Beispiele erfolgreicher Kooperationen

Ein bekanntes Beispiel für eine geglückte Kooperation ist die 30 Fluggesellschaften umfassende Star-Alliance, die ihren Passagieren das Gefühl vermitteln will, mit nur einer Linie auf effiziente Art alle Orte der Welt erreichen zu können.

Im Mittelstand beeindruckt die Initiative "Mein Ziegelhaus". Diese Kooperation von sechs regional führenden Mauerziegelherstellern betreibt die gemeinsame Entwicklung und Vermarktung höchst innovativer Produkte.

Im Tourismus setzt der Verein "TauernAlpin Nationalpark Partner" die Benchmark sehr hoch. Gemeinsam wollen ca. 40 Beherbungsbetriebe mit rund 1.500 Betten den Gästen das Abenteuer Berg ganzheitlich vermitteln, mit einem Anspruch und einer Leistungspalette, die ihresgleichen sucht.

Drei Beispiele, die auf den ersten Blick nichts mit den Anforderungen in der Elektronikentwicklung gemeinsam haben und dennoch Anstoß geben können, um das Visionäre, den zündenden Funken, hinter der Kooperation neu zu entdecken.

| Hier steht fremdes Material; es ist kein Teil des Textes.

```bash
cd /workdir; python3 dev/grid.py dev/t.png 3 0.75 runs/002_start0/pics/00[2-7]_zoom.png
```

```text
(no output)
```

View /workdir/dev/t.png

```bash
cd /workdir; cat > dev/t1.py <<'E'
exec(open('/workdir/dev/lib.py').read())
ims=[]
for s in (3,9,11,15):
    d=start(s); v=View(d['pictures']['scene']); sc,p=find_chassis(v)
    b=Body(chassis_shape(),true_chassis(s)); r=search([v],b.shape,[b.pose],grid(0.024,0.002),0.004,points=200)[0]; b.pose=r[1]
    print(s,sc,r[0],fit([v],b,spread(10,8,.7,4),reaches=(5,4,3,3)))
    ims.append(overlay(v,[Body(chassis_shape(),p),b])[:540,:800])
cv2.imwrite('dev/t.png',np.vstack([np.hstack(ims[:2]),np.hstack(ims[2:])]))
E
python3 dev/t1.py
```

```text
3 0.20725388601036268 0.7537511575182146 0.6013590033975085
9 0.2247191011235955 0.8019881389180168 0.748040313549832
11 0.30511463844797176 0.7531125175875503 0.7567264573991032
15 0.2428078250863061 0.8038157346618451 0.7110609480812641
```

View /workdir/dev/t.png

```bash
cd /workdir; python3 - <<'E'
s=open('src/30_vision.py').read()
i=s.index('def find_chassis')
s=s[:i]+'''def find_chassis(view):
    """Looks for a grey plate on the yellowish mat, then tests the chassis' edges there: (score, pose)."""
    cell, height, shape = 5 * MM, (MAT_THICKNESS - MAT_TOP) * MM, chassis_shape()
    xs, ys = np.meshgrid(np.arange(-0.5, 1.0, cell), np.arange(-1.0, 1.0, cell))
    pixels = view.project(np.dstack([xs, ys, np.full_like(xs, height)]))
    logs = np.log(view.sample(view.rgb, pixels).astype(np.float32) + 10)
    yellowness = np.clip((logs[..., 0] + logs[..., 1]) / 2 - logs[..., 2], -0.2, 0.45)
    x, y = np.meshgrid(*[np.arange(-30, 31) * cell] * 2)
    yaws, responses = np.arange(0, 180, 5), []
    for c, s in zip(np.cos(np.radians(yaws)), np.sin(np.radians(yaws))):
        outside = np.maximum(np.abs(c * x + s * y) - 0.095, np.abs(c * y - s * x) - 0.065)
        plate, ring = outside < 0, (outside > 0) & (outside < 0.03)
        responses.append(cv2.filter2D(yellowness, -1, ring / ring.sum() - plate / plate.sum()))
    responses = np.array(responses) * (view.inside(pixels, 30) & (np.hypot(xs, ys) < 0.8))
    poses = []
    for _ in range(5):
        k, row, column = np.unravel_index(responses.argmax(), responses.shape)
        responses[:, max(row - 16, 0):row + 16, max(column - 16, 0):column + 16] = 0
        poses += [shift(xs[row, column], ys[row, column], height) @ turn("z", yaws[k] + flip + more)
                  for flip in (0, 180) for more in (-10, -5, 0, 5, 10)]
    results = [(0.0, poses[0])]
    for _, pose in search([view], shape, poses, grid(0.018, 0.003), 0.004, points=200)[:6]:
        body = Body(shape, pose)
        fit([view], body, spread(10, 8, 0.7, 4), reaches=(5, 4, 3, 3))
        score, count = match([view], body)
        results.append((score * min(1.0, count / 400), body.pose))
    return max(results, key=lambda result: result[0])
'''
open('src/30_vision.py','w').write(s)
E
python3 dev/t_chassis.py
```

Kooperationen sind nicht nur ein Instrument, um die eigene Überlebensfähigkeit abzusichern, mit dem Gelingen einer 5-Sterne-Kooperation bringen sie auch die eigene Unternehmensentwicklung in großen Schritten voran. Daher sollte im Rahmen des Risikomanagements die Kooperationsfrage mindestens einmal im Jahr auf die Tagesordnung gesetzt werden. Denn interessante und relevante Ziele, die mit Kooperationen erreicht werden, gibt es genügend.

Das E-Book zum Beitrag

Christian Kalkbrenner: Gewinnbringende Kooperationen: Was Unternehmenslenker von Eric Clapton lernen können, Ventus Publishing ApS, 2011. ISBN 978-87-7681-871-5. Kostenloser Download unter http://bookboon.com/de/business/management/gewinnbringende-kooperationen.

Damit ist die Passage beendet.